Хорошо. Иду я на конюшню и нанимаю двуколку, причем платы вперед с меня
не требуют ввиду моей приличной наружности. Подъезжаю к ферме, привязываю
лошадь. Вижу — на ступеньках крыльца сидит какой-то франтоватый субъект в
белоснежном фланелевом костюме, в розовом галстуке, с брильянтовым перстнем
и в кепке для спорта. «Должно быть, дачник», — думаю я про себя.
— Как бы мне увидеть фермера Эзру Планкетта? — спрашиваю я у субъекта.
— Он перед вами, — отвечает субъект. — А что вам надо?
Я ничего не ответил. Я стоял как вкопанный и повторял про себя веселую
песенку о деревенском «человеке с лопатой». Вот тебе и человек с лопатой!
Когда я всмотрелся в этого фермера, маленькие пустячки, которые я захватил с
собой, чтобы выжать из него монету, показались мне такими безнадежными, как
попытка разнести вдребезги Мясной трест при помощи игрушечного ружья.
Он смерил меня глазами и говорит:
— Ну, рассказывайте, чего вы хотите. Я вижу, что левый карман пиджака у
вас чересчур оттопыривается. Там золотой слиток, не правда ли? Давайте-ка
его сюда, мне как раз нужны кирпичи, — а басни о затерянных серебряных
рудниках меня мало интересуют.
Я почувствовал, что я был безмозглый дурак, когда верил в законы
дедукции, но все же вытащил из кармана свой маленький слиток, тщательно
завернутый в платок. Он взвесил его на руке и говорит:
— Один доллар восемьдесят центов. Идет?
— Свинец, из которого сделано это золото, и тот стоит дороже, — сказал
я с достоинством и положил мой слиток обратно в карман.
— Не хотите — не надо, я просто хотел купить его для коллекции, которую
я стал составлять, — говорит фермер. — Не дальше как на прошлой неделе я
купил один хороший экземпляр. Просили за него пять тысяч долларов, а
уступили за два доллара и десять центов.
Тут в доме зазвонил телефон.
— Войдите, красавец, в комнату, — говорит фермер. — Поглядите, как я
живу. Иногда мне скучно в одиночестве. Это, вероятно, звонят из Нью-Йорка.
Вошли мы в комнату.
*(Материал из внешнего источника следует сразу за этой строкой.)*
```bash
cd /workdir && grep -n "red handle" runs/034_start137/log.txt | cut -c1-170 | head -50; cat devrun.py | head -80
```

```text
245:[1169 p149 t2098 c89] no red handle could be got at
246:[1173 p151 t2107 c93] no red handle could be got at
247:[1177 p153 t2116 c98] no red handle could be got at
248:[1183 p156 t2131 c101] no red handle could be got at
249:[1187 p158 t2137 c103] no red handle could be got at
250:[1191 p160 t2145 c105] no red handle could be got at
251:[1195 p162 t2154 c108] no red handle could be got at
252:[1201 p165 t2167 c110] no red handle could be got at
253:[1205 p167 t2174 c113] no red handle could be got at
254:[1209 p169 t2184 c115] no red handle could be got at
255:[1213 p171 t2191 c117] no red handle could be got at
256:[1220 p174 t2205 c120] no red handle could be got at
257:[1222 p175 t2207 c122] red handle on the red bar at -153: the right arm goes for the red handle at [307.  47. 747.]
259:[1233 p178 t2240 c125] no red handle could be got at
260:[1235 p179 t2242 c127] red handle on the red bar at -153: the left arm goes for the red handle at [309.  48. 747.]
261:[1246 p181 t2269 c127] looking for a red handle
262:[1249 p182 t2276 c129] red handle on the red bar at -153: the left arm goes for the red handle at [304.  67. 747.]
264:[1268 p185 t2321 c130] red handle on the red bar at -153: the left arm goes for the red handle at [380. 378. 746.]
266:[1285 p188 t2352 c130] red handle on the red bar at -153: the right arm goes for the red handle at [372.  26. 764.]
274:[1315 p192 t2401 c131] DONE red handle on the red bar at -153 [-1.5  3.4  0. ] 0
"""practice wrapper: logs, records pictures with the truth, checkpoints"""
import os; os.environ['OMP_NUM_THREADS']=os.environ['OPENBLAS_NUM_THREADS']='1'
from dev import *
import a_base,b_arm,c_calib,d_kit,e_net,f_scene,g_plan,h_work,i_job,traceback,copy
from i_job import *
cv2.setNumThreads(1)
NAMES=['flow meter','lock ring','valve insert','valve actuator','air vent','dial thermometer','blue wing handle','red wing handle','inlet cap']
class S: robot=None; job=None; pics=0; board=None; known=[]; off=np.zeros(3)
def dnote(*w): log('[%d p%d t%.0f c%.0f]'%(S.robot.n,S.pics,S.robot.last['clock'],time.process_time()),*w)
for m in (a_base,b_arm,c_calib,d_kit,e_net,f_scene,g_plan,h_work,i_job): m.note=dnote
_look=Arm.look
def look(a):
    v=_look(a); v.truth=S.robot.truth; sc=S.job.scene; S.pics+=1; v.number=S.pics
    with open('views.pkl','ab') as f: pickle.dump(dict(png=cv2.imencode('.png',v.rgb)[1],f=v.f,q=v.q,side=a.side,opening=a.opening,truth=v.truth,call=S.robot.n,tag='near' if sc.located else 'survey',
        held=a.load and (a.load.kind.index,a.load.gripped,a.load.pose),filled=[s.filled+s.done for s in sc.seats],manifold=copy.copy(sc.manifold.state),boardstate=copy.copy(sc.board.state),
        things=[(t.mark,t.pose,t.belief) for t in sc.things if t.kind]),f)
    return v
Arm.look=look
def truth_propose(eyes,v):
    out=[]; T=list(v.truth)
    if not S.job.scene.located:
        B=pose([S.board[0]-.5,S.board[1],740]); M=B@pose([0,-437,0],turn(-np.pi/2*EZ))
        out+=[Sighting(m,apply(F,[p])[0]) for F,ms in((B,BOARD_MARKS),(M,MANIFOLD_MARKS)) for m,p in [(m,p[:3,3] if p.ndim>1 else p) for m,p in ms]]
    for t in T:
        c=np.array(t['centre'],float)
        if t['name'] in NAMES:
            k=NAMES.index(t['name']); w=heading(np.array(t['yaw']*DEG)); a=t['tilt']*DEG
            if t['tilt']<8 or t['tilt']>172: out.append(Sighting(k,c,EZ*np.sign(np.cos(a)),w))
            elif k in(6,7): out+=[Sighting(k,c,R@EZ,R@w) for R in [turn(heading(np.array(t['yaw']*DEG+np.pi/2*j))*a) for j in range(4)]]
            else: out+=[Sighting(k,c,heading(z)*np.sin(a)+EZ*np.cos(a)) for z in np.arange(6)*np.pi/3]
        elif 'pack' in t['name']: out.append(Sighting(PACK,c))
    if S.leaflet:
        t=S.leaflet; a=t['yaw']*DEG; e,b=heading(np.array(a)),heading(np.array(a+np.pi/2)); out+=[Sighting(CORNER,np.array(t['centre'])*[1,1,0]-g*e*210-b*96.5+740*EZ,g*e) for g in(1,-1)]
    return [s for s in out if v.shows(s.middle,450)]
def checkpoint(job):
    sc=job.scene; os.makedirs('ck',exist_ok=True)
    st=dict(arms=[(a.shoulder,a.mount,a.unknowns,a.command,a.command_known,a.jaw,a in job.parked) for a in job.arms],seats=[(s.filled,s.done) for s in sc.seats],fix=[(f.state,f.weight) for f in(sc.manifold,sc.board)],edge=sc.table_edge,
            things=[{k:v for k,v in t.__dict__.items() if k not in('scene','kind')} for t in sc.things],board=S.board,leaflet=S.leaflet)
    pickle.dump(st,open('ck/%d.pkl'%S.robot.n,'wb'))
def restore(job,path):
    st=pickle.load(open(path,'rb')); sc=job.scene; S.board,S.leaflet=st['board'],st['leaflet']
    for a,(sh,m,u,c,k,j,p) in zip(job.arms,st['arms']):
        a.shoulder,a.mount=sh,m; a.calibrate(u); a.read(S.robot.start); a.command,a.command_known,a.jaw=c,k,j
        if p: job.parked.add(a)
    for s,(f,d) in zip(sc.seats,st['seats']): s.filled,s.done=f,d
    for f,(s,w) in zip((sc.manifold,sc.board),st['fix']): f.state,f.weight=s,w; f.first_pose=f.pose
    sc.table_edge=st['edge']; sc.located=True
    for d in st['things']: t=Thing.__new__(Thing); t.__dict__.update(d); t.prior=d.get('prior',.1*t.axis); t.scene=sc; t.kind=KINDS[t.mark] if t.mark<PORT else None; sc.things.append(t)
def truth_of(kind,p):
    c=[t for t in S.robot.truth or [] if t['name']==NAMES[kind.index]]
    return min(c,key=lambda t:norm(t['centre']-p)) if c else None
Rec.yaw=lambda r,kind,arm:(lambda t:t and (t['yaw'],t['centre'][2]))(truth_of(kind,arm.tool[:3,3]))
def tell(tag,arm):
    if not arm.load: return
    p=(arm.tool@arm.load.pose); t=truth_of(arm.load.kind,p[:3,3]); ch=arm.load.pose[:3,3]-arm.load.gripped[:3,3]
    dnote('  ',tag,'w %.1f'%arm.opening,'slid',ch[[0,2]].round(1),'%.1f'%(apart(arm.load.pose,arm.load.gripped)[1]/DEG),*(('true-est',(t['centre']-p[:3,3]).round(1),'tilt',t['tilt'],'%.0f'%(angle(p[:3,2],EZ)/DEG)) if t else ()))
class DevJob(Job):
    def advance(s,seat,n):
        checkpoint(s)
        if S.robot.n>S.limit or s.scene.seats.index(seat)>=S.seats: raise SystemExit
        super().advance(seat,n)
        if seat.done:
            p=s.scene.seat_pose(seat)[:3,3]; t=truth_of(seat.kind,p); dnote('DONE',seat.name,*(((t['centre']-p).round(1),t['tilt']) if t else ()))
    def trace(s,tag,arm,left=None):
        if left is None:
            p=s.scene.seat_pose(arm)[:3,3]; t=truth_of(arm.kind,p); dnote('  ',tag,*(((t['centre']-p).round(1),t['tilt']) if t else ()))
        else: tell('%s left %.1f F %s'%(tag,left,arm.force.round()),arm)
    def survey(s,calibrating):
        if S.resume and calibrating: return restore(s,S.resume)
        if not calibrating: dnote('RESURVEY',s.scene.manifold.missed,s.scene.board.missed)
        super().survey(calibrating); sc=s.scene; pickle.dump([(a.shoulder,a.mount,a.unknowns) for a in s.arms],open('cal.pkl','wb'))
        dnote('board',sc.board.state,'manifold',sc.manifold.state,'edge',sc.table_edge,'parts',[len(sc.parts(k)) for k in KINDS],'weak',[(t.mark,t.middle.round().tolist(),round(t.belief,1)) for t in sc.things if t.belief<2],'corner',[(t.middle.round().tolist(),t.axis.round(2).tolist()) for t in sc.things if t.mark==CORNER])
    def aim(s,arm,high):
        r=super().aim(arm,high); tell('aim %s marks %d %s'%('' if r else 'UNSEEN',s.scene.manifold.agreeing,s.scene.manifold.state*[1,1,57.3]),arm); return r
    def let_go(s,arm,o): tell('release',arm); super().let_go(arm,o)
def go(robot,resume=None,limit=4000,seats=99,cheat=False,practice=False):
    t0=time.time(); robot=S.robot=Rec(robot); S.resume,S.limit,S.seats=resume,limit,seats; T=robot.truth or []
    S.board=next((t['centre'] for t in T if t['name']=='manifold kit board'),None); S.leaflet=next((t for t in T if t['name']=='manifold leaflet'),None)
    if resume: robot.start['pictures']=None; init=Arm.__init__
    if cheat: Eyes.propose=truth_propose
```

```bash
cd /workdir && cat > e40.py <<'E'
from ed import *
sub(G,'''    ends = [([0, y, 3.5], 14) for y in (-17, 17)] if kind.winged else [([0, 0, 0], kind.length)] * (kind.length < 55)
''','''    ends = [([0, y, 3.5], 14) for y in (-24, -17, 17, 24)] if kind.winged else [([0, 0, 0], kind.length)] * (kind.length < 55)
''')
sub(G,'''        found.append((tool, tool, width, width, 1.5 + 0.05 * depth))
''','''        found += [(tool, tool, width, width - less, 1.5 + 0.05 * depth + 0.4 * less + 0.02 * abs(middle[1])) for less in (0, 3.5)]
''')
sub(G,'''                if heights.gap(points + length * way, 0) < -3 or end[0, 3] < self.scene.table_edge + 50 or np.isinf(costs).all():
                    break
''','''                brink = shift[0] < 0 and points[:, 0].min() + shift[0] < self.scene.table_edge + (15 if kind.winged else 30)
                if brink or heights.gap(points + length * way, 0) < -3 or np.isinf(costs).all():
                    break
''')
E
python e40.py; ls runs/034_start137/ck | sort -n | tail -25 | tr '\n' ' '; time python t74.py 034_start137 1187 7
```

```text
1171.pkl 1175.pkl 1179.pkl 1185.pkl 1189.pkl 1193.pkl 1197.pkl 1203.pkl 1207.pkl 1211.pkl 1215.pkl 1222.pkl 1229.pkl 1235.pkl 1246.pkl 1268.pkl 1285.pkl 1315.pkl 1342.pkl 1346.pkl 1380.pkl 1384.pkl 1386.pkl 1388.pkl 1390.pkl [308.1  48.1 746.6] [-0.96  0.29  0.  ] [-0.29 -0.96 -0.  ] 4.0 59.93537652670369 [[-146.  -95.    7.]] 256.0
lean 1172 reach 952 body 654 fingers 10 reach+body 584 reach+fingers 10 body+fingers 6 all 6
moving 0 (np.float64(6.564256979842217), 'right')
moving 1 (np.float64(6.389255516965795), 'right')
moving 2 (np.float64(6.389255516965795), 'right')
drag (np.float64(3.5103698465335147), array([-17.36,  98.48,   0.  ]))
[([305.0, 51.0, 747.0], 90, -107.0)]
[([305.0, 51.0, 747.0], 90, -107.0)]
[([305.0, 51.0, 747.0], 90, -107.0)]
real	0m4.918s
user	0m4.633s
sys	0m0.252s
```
Мебель, как у бродвейского маклера, дубовые
конторки, два телефона, кресла и кушетки, обитые испанским сафьяном,
картины, писанные масляной краской, в позолоченных рамах, а рамы в ширину не
меньше фута, а в уголке — телеграфный аппарат отстукивает новости.
— Алло, алло! — кричит фермер. — Это Риджент-театр? Да, да, с вами
говорит Планкетт из имения «Центральная жимолость». Оставьте мне четыре
кресла в первом ряду — на пятницу, на вечерний спектакль. Мои. Всегдашние.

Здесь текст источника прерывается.